C’est un homme comme on n’en rencontre peut-être que là, dans ce Far-East russe qu’est la région de la Kolyma. Car l’ancien cœur du Goulag a aujourd’hui un parfum d’eldorado. Aleksandr Aleksandrovitch Bassanski, vétéran des services spéciaux et grand admirateur de Vladimir Poutine, y a fait sa fortune dans les mines d’or et la dilapide avec ostentation. Portrait d’un homme qui aime le sucré, exhibe ses cicatrices, et à qui tout est permis.
Onzième jour
Sokol. Kilomètre 49 de la route
Pour décrire la journée d’aujourd’hui, il faut une feuille grande comme la carte de la Russie à l’échelle 1/100 000, donc une bâche de la taille d’un parachute. C’est une métaphore assez loufoque, j’en conviens, mais je viens seulement de dessoûler, ou presque. Après une beuverie faramineuse. Je me suis pris une sacrée cuite, mais ce n’est rien comparé à celui qui était au volant… L’horreur ! Il fonçait à cent quatre-vingt-dix kilomètres à l’heure, heureux comme un gamin sur les montagnes russes. Bien sûr, il n’était pas question d’attacher la ceinture de sécurité. Il ne m’a tout simplement pas laissé faire.

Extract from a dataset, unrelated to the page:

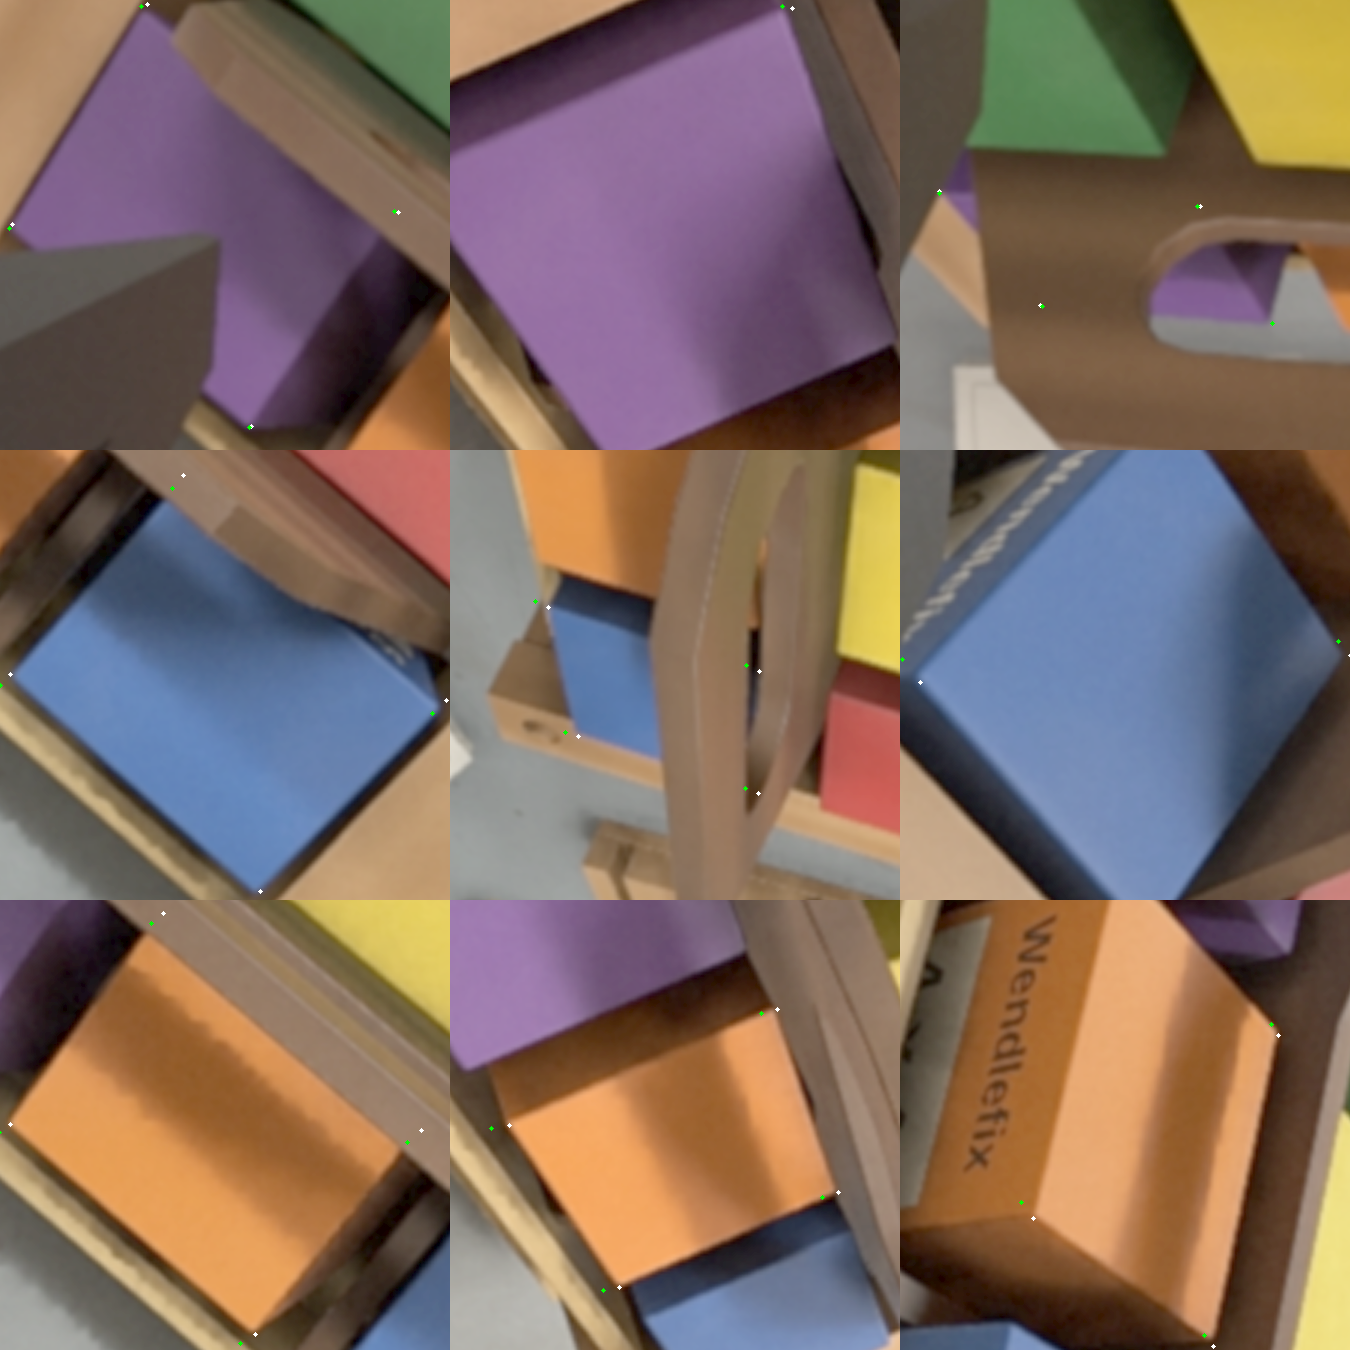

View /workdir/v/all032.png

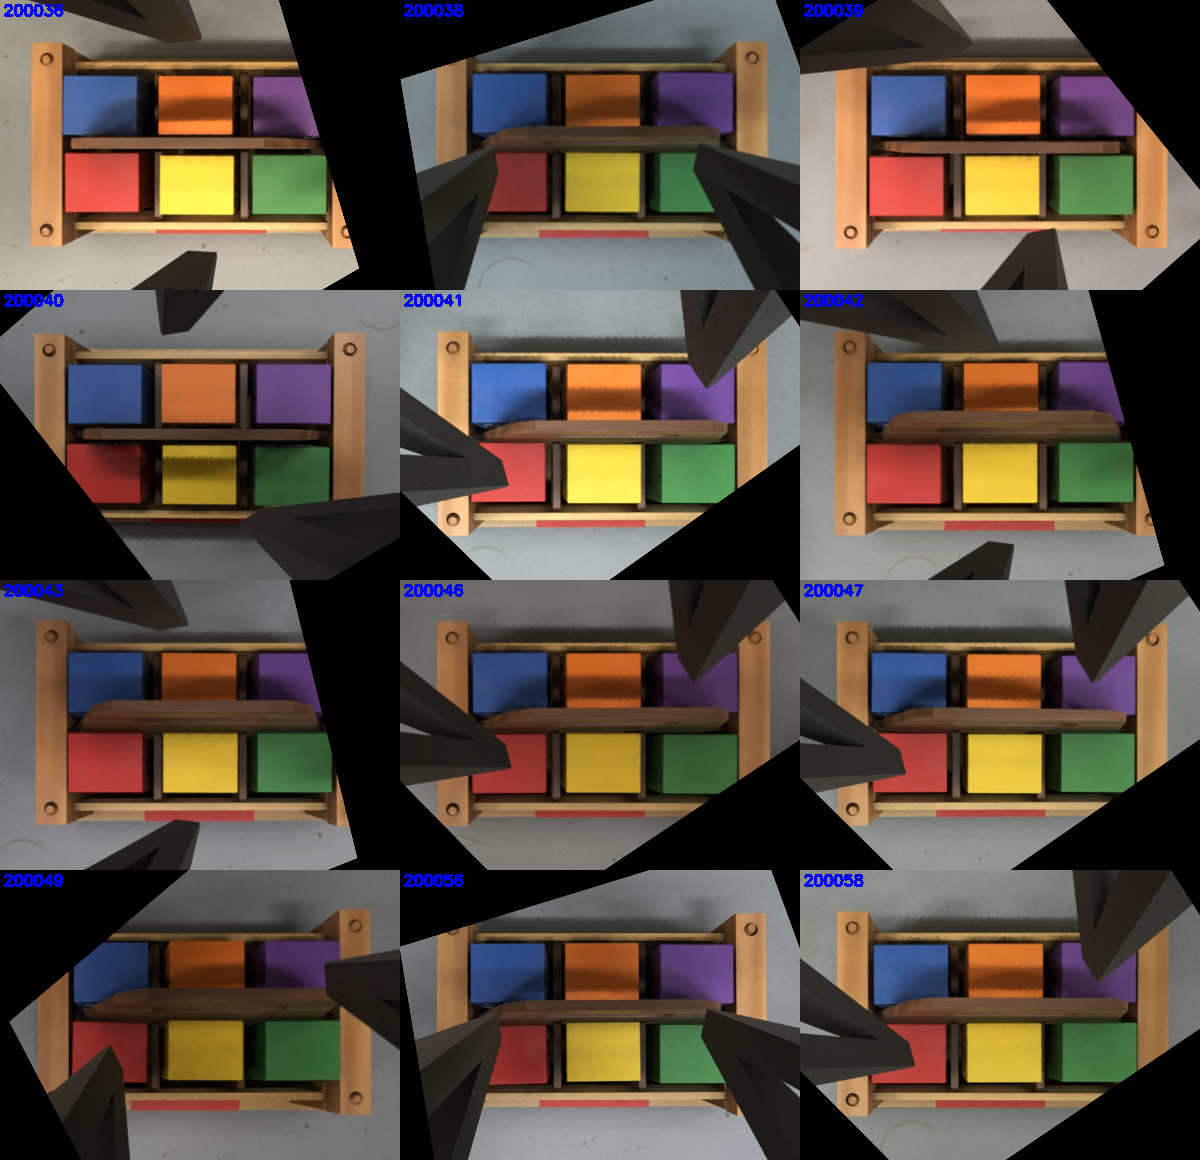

Il faut qu’il puisse profiter des privilèges qu’il a.
Il filait ainsi sur la route de la Kolyma qui, jusqu’à Palatka, est certes bétonnée, voire asphaltée, mais cela ne l’empêche pas d’onduler comme la mer d’Okhotsk en pleine tempête. Toute route qui court sur du permafrost ondule forcément. Chaque année, le sol dégèle...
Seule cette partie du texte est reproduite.